The Question No One Dares Ask
Walking through the streets of Dahieh, Beirut’s southern suburb, you see them everywhere: portraits of Ayatollah Ali Khamenei alongside Hassan Nasrallah, hanging from lampposts, plastered on building facades, watching over a community that has come to depend on Tehran’s largesse for survival.
But here’s the uncomfortable truth Lebanese politicians whisper in private but never say publicly: What happens now that Khamenei is dead?
Now that he is gone, he’ll take with him the entire architecture of Iran’s regional strategy—an architecture in which Lebanon wasn’t just a piece, but perhaps the crown jewel. For a country already on its knees, barely breathing through the worst economic collapse in modern history, this looming transition could be the final blow that breaks us.
Or—and hear me out—it could be the catalyst that finally forces us to save ourselves.
The Patron We Love to Hate
Let’s be honest about what Iran means to Lebanon.

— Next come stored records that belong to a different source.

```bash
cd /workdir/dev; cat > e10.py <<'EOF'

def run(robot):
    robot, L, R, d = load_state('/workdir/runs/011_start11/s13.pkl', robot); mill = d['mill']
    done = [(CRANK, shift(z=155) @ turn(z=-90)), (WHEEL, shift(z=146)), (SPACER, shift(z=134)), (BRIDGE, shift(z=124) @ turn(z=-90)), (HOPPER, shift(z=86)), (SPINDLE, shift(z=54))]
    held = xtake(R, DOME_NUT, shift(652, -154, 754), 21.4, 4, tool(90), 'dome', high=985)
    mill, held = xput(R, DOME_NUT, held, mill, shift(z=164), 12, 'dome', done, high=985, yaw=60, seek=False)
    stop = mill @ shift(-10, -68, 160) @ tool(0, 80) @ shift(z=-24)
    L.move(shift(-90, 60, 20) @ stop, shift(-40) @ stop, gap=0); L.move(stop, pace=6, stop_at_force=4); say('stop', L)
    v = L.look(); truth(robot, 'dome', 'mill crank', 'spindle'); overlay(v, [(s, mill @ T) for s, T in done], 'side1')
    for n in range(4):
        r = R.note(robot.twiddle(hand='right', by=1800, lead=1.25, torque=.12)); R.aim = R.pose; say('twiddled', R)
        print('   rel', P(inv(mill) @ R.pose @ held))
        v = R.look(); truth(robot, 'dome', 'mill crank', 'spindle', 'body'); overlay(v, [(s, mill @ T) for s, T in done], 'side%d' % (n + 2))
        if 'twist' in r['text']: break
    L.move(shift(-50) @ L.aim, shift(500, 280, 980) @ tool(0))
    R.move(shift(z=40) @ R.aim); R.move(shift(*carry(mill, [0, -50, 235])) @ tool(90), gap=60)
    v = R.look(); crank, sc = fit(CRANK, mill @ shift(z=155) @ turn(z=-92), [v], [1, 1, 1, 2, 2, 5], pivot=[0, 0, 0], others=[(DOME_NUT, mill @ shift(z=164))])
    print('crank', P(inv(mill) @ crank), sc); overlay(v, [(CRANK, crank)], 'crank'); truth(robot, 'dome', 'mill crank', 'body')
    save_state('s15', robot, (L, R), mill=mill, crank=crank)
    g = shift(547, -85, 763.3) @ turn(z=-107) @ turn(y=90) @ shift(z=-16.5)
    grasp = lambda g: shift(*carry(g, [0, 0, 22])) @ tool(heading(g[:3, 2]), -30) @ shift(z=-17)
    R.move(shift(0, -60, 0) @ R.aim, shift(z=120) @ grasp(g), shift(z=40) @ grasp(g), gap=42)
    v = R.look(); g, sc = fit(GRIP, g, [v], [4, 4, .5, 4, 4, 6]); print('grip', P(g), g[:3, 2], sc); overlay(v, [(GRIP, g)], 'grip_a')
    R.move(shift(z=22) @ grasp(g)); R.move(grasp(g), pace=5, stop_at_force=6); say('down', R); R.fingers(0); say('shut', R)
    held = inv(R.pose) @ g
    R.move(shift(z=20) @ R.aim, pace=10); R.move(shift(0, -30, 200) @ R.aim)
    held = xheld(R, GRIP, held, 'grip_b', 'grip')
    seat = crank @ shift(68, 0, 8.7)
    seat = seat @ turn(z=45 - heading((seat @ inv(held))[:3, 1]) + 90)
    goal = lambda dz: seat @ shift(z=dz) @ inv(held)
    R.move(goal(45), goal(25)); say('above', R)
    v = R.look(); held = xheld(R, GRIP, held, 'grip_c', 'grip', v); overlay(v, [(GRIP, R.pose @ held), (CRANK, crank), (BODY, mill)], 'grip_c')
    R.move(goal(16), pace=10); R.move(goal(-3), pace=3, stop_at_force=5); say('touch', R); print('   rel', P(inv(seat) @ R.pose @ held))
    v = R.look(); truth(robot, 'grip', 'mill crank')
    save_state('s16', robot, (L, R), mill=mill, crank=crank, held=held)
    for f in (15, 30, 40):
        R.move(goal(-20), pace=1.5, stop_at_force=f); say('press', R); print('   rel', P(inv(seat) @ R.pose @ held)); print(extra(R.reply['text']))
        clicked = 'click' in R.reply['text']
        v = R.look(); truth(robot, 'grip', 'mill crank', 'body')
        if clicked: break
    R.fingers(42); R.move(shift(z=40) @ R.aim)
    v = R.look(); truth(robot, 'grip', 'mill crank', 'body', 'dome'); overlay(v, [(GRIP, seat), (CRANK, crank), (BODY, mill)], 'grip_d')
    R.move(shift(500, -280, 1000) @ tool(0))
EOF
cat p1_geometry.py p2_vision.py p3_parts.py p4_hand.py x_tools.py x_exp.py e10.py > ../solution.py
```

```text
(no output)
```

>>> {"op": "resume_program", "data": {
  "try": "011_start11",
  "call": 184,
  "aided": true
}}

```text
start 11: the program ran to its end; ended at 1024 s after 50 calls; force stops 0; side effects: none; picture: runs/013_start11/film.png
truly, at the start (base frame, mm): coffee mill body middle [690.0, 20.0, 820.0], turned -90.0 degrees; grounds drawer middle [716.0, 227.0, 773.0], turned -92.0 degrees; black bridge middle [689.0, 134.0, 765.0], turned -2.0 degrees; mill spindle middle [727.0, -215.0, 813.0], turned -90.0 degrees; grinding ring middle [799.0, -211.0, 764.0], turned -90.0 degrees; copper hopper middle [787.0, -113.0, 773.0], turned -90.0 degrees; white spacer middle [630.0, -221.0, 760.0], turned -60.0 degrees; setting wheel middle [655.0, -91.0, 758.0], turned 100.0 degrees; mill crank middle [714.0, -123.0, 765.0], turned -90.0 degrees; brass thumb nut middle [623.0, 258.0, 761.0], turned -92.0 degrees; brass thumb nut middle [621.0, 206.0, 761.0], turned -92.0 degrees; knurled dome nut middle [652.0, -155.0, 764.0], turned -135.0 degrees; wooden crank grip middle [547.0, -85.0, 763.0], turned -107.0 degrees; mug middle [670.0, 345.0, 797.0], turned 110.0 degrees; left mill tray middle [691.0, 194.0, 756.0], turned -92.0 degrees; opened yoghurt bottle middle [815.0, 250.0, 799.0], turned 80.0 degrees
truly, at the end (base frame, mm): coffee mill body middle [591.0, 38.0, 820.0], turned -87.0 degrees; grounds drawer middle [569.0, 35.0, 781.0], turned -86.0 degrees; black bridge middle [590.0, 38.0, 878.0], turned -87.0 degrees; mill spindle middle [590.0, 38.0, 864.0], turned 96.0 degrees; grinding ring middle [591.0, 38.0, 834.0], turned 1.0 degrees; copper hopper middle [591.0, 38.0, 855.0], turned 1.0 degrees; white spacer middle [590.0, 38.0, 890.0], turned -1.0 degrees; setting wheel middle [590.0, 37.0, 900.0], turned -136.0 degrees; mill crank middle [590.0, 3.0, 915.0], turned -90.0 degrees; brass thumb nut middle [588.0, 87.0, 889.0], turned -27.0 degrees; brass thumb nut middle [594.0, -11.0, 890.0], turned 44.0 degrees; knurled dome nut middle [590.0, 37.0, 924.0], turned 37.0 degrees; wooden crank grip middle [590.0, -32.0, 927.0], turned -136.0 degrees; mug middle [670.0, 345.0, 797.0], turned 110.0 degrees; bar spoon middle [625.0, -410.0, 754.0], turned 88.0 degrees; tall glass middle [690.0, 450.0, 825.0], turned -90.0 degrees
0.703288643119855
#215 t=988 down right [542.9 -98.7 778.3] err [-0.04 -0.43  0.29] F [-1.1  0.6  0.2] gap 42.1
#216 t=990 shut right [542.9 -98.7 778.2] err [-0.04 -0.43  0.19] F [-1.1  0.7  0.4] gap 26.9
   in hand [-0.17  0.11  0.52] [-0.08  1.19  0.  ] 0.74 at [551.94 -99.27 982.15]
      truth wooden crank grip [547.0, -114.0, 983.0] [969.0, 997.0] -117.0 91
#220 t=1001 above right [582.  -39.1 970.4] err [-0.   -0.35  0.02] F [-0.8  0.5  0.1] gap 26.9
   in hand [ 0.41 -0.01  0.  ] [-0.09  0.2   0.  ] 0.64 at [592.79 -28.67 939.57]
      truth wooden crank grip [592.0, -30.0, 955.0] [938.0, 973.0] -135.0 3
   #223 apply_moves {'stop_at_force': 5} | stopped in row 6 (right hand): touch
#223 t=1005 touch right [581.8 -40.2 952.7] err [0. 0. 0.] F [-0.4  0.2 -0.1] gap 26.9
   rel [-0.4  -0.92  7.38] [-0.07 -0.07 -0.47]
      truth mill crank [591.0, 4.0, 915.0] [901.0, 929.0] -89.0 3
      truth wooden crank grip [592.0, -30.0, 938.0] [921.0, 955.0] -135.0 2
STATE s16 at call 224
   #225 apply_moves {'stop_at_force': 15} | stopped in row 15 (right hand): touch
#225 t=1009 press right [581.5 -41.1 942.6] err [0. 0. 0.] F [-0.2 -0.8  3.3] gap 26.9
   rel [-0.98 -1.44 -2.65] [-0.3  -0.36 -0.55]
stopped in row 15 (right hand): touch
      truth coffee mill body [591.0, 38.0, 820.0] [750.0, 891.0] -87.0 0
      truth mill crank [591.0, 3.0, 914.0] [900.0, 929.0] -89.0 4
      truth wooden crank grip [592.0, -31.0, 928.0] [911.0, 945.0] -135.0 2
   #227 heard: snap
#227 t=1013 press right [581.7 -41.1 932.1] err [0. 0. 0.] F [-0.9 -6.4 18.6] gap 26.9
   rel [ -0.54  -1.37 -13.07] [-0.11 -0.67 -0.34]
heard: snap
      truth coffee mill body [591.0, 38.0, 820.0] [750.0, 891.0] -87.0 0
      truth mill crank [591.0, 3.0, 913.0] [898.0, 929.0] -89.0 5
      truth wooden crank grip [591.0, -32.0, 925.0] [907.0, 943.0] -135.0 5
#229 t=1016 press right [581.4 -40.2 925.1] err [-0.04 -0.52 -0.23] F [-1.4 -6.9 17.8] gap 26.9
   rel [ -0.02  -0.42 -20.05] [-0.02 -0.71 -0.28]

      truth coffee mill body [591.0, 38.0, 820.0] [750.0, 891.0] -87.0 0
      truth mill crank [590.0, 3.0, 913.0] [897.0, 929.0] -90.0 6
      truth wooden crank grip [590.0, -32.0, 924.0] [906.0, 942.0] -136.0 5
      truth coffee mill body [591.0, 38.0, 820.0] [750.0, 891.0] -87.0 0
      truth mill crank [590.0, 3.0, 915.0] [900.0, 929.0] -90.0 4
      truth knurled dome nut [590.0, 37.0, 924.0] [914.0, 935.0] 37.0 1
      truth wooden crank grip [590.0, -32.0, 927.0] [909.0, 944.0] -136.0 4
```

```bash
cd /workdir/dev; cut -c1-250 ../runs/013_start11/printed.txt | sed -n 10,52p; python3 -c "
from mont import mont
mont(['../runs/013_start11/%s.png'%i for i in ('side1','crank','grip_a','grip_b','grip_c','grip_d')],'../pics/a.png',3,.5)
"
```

For my Shia neighbors in the South, Iranian support isn’t abstract geopolitics—it’s the hospital that treats their children, the cash payment that keeps them fed, the generator that powers their homes when the state provides two hours of electricity per day. It’s real, tangible, and irreplaceable.
For others—Christians in Achrafieh, Sunnis in Tripoli, Druze in the Shouf—Iranian influence is the suffocating hand that prevents Lebanon from breathing, the veto power that blocks every reform, the foreign agenda that supersedes our national interest.
Both perspectives are true. And that’s precisely our problem.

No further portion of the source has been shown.